Прошлое матери

Однажды встал я на заре и вышел из дому на луг. Росы не было, багровая заря охватила восток. Верная примета — к дождю.

Я дошел до реки. Бурая трава тянулась широкой полосой вдоль реки. Небо висело над ними темное, печальное и совсем не розовело от зари. Кто — то гнал по траве коня. Глухо стучали копыта. Мне стало почему — то грустно и тревожно от этого неба, от этой неозаряющей зари, и я вернулся домой.

Во дворе в большом ящике отец что — то месил босыми ногами, засучив брюки до колен. Потом вылез, принес из коровника несколько лопат навозу, кинул его в ящик, добавил песку, глины и снова зачавкал широкими ступнями.

Помогай, чего стоишь? — сказал он мне.

Я нехотя засучил штаны и полез в ящик, спросил:

Для чего это?

Стены подмазывать буду, — объяснил отец.

Мы приготовили раствор и с полными ведрами поднялись наверх. В зале я увидел голые стены. Мать прибивала дранку в тех местах, где виднелись серые бревна.

Замазывай следом, — сказала мать отцу.

Отец принялся шлепать густой раствор на клетки из дранок. А я устроился на пыльном диване. Ярко горели керосиновые лампы. Резко пахло известкой, мокрой глиной.

И на кой шут ты все это затеяла? — проворчал отец.

В божьем доме должно быть чисто.

Чисто должно быть в душе. А где она, эта чистота? Все наши помыслы, все чувства — смрад и суета.
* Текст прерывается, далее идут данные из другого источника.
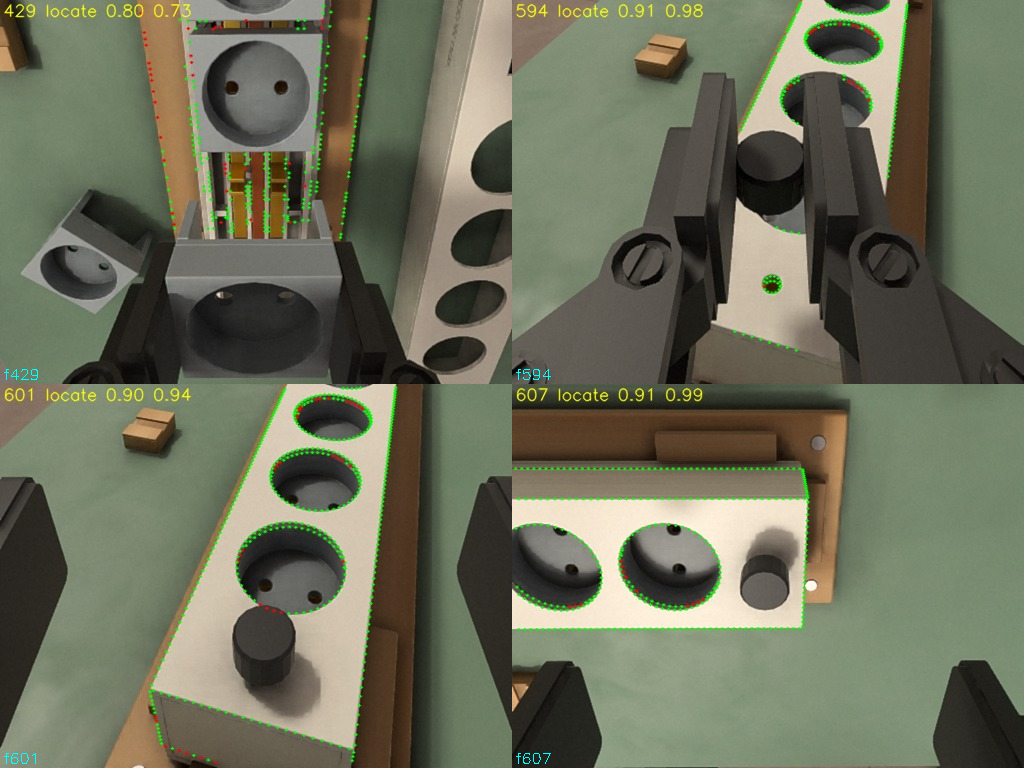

Душа рвется на небо к господу, а тело — на землю к сатане. Так и раздираемся надвое. А особо ты. До сих пор плачешь о своей земле да мельнице.

Это за грехи наши такое испытание дано нам всевышним, — горячо возразила мать.

Душа ни к чему не лежит, из рук все валится, — отец шмякнул липкий ком на дранку и ушел.

Наш дом с закрытыми ставнями хранил много тайного. Вот и сейчас отец сказал загадочное о какой — то земле и мельнице. Мать, что — то невнятно шепча, ушла. И как только появился дед с охапкой дранок, я пристал к нему с вопросами.

Ишь ты, пострел, — покачал он головой, — все тебе знать надо!

Все, — подтвердил я.

Ну, так слушай. Только не болтай об этом.

Мы сели, и дед начал:

Богатой кулачкой твоя мать была. Отсель за сорок километров проживала в Заковряжке. Муж у ней был, ну, вроде как твой отец. Его потом в тюрьму загнали. Там он и кончился. Он со свекром председателя колхоза убил. Хотели они снова свою власть сделать, да не вышло. В общем, раскулачили твою мать и повезли в Нарым. А по дороге она возьми да и сбежи.

В метель пешком в сторону нашего поселка пошла. В поле — то ее и замело снегом. Благо я в ту пору ехал домой из города. Учуял ее мой конь. Я и откопал ее из сугроба. Чуть живую привез в этот молельный дом. Ничего, отошла бабенка. Красивой была. Приглянулся ей мой сын, Никифор, вот и поженились они. И вас, оглашенных, нарожали.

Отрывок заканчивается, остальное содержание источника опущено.